By Jinwoo Chong
The year 2000 was the last great age of the boy-band. Groups like *NSYNC and the Backstreet Boys ruled the charts with a level of success known by such artists like Adele and Beyonce today.
People fell in love with the moody group poses, the close harmonies, the riots that erupted over choosing Justin or Lance, Nick or Howie. And the new generation’s crop of wannabes, One Direction and the Wanted included, only prove that our fascination has not faded.
It’s not surprising to learn, then, that from within the midst of the boy-band craze of the early 2000s came Princeton High School’s own version of the boy-band, an a cappella group known as the Testostertones.
It started as a joke. The group of high school seniors that formed the very first lineup of the group had little experience with music.
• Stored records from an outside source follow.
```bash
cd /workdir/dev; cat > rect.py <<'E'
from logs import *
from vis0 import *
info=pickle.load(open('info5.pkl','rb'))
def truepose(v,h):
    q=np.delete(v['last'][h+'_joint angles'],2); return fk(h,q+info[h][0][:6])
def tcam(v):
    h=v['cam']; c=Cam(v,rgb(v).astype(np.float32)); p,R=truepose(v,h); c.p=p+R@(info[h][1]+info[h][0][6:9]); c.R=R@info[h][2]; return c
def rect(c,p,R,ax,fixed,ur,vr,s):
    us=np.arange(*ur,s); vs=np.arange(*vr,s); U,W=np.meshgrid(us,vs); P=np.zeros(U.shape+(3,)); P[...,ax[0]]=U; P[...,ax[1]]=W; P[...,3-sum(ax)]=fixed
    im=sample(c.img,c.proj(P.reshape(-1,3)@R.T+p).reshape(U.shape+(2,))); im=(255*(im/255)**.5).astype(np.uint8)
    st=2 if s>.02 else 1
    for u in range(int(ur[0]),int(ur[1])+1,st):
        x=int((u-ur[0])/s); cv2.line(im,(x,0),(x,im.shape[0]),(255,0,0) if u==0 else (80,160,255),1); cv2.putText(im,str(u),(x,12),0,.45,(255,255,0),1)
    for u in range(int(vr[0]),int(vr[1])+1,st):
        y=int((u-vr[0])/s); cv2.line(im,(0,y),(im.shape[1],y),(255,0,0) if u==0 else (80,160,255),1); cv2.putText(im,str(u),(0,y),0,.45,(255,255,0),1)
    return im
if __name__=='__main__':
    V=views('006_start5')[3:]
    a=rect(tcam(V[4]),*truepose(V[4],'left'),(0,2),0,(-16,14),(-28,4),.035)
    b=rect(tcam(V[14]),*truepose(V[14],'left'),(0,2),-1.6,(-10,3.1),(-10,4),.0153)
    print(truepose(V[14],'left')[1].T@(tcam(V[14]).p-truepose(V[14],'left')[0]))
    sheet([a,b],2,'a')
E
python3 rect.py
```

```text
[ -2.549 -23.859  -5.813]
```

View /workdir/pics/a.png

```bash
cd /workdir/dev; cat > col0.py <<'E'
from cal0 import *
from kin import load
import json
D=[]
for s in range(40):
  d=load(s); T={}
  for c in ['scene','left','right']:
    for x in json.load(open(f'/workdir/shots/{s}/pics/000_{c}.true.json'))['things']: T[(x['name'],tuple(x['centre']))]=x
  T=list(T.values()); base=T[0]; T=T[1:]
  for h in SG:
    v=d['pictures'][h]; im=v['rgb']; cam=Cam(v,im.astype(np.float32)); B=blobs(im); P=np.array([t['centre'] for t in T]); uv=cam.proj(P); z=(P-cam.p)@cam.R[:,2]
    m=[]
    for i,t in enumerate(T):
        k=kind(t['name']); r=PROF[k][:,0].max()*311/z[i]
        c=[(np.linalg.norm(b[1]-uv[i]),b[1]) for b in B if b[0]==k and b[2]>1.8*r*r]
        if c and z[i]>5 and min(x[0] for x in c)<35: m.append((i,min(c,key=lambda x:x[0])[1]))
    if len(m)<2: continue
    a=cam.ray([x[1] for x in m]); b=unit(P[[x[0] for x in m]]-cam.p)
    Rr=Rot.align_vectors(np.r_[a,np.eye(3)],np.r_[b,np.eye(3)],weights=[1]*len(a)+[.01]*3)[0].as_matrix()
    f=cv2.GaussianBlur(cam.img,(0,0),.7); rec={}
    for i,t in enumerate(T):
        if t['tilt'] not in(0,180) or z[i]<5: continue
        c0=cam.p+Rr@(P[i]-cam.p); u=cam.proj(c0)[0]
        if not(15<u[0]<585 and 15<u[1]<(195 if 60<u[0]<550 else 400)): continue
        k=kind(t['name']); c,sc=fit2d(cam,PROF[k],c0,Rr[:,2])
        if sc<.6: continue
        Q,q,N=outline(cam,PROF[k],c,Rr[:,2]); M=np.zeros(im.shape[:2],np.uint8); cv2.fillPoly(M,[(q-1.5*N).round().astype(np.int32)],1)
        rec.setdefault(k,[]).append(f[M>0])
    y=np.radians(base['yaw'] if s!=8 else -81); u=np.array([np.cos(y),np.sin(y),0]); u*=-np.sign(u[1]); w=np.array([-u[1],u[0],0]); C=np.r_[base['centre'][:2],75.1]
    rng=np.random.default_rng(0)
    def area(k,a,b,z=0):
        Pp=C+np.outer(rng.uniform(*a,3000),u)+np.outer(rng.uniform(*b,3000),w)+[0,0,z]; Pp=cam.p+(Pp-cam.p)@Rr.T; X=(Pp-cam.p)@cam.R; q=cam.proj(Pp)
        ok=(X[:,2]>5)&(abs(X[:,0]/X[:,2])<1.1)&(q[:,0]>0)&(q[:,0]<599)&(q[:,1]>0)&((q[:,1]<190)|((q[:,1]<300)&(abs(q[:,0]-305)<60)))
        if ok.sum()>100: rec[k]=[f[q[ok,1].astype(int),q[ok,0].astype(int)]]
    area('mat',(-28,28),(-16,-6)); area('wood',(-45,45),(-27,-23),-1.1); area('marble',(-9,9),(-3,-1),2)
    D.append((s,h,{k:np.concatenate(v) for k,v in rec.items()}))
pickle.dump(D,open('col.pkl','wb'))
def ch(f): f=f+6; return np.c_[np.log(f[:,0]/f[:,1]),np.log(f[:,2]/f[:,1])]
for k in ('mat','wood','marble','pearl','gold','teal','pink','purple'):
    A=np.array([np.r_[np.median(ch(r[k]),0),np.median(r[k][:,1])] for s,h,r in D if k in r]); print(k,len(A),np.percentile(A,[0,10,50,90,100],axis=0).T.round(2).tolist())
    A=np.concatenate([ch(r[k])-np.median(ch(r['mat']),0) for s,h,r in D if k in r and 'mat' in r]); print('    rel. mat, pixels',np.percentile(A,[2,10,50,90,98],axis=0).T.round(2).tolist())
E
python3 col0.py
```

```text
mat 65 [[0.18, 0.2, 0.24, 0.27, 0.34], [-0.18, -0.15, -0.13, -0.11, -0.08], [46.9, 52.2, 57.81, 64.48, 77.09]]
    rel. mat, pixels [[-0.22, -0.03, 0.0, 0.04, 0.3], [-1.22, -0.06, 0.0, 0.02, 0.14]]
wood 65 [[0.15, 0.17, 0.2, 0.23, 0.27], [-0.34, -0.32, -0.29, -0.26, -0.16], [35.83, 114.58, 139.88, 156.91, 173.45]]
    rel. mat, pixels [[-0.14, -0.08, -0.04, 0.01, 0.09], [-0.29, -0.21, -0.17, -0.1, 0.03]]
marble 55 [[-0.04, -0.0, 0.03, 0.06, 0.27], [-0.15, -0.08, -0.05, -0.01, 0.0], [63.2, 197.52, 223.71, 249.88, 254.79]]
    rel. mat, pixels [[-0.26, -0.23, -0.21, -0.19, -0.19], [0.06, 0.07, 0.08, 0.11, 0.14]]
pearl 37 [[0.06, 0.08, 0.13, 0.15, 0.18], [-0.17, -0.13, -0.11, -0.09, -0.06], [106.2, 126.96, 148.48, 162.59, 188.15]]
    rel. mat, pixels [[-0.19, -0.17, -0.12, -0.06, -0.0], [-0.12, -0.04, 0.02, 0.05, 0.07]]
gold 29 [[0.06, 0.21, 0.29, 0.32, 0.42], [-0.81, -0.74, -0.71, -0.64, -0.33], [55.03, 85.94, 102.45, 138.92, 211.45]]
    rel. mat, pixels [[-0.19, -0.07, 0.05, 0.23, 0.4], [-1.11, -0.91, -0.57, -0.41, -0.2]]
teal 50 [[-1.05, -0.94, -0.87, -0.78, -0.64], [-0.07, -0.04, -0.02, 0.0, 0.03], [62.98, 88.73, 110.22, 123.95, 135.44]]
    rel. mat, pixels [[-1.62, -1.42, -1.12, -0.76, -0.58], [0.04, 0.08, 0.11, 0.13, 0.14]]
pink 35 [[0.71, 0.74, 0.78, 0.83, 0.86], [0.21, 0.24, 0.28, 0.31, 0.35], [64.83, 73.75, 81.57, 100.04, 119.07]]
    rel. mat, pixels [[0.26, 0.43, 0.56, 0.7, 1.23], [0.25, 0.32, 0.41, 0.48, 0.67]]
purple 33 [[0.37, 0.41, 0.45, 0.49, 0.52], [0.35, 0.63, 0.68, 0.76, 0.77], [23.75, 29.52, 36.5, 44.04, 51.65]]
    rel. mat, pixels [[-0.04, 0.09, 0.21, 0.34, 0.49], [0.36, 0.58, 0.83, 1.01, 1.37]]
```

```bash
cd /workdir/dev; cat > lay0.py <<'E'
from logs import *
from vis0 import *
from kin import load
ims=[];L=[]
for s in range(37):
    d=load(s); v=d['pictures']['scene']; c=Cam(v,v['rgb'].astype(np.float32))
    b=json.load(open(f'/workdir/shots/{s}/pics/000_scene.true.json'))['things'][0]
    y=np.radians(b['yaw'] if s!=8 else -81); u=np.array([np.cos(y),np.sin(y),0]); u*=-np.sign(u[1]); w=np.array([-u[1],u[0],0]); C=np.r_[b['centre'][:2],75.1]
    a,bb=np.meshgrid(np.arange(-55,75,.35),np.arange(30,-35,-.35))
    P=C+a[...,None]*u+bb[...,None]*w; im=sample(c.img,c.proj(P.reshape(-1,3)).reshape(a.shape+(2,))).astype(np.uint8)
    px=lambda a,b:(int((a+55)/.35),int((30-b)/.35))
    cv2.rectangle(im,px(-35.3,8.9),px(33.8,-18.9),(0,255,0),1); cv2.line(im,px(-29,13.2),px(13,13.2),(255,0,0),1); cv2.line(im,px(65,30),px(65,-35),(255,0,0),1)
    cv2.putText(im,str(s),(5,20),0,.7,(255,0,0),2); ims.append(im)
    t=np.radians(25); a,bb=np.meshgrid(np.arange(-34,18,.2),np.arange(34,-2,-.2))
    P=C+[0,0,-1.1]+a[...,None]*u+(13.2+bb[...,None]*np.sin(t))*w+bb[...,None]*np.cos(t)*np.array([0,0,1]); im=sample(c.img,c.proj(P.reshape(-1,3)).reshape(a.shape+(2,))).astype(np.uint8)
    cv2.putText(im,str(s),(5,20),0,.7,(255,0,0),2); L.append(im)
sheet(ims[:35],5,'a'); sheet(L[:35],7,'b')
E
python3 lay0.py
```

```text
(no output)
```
They had watched PHS’s three other groups perform over the years and decided it was their turn to shine. They were the first of their kind at PHS; every bit of a comedy routine as they were an a cappella choir.
But over the course of 10 years, though the name and the uniforms consisting of colored ties over black shirts remained, the Testostertones slowly earned their place among the other groups as a constant in the changing years and rapidly growing student body.
It was in 2009, during the rotation of their ninth roster, that I joined them in my freshman year.
I considered myself neither a singer nor a performer. The few times I did sing out loud before then (the shower, when home alone on the weekends) were brief and almost shamefully done.
Looking back, I am still surprised by the events that led up to my joining the group, mostly because of the sheer improbability of its occurrence.
It was a story I will remember for the rest of my life, in which the group’s then-current leader decided to accompany his girlfriend to see her little sister in a middle school musical that I, by some incredible stroke of luck, also happened to be in.
A few turbulent, nerve-wracking months later, I was 13 years old, standing for the first time in the Black Box Theater of Princeton High School, and singing my audition song in front of 11 high school juniors and seniors.
The rest, I’m glad to say, has been the best four years of my life. I left that shy, soft-spoken 13-year-old behind in the Black Box and never looked back.
We’ve performed at school fundraisers, choir concerts, private parties, in front of anyone who would listen.
We’ve covered the Beatles, Miley Cyrus, R. Kelly, and yes, the Backstreet Boys. We’ve sold T-shirts, posed for yearbook photos, forgotten lyrics, and feverishly rehearsed well into the night before a big concert, but no matter the genre or venue, success or failure, we did it together, and we had the time of our lives.
It is now my fourth and final year with the Tones. After I graduate, the group I joined in 2009 will no longer exist in any capacity at PHS, and a new era will begin.
In the future, I will watch the group I used to know perform as just another member of the audience for the first time in four years.
I do not feel sad. Nostalgic, yes, and weary of the two-hour Sunday rehearsals, the hastened bathroom run-throughs of set lists before performances, but not sad, even if I feel as though I should be.
But sadness implies that there are things I regret about Tones. Sadness would imply a lack of fulfillment, when I feel exactly the opposite. There is nothing I would have done differently, nothing I regret about what I proudly call the greatest experience of my life.
I have neither the words nor the necessary space to recall every magnificent moment along the way. I have simply been through too much to describe with this group.
It has become as much a part of my life as math homework and waking up at 6 every morning, and to see it finally end is more of a new beginning than a fatalistic thank you and goodbye.
The Testostertones have taught me more than words will ever show: how to keep calm during a crisis, how to control the combined energy of 10 teenaged boys, how to laugh at our mistakes, how to be friends a group of people so different from me that were it not for our shared passion of music, we would pass each other in the halls without so much as a nod.
I owe everything to the seniors, juniors, and sophomores, tenors, baritones, and basses that I have shared these past four years with.
We have a tradition before every performance, one that was taught to me in my freshman year.
We find the nearest bathroom, huddle together, and, for 10 seconds or so, do whatever we want. Beatboxing, siren noises, free-style rapping, it all comes together in an ear-splitting ‘break-down.’
It’s hard to find a rhythm at first, but after a while, it all begins to work. Voices and movements become the same, and for a few shining moments, we are one. When the time is right, and we always seem to know when that is, we put our hands in the center, and count to three.
One. Two. Three. Tones.
No matter what happens, whether I will ever see my fellow Testostertones again after we graduate, whether any of us will even remember each other’s names in 20 years, I will always have that memory. I will always have the Tones.
In four years at PHS, I have never met a more different, overexcited, genuine, supportive, and dedicated group of people that I am proud to call my friends. We are future journalists, saxophone players, UN delegates, soccer players, C++ programmers, but for now, during my last year in the greatest boy-band I know, we are much less complex. Simply put, we are men, and we like to sing.
Jinwoo Chong is a senior at Princeton High School.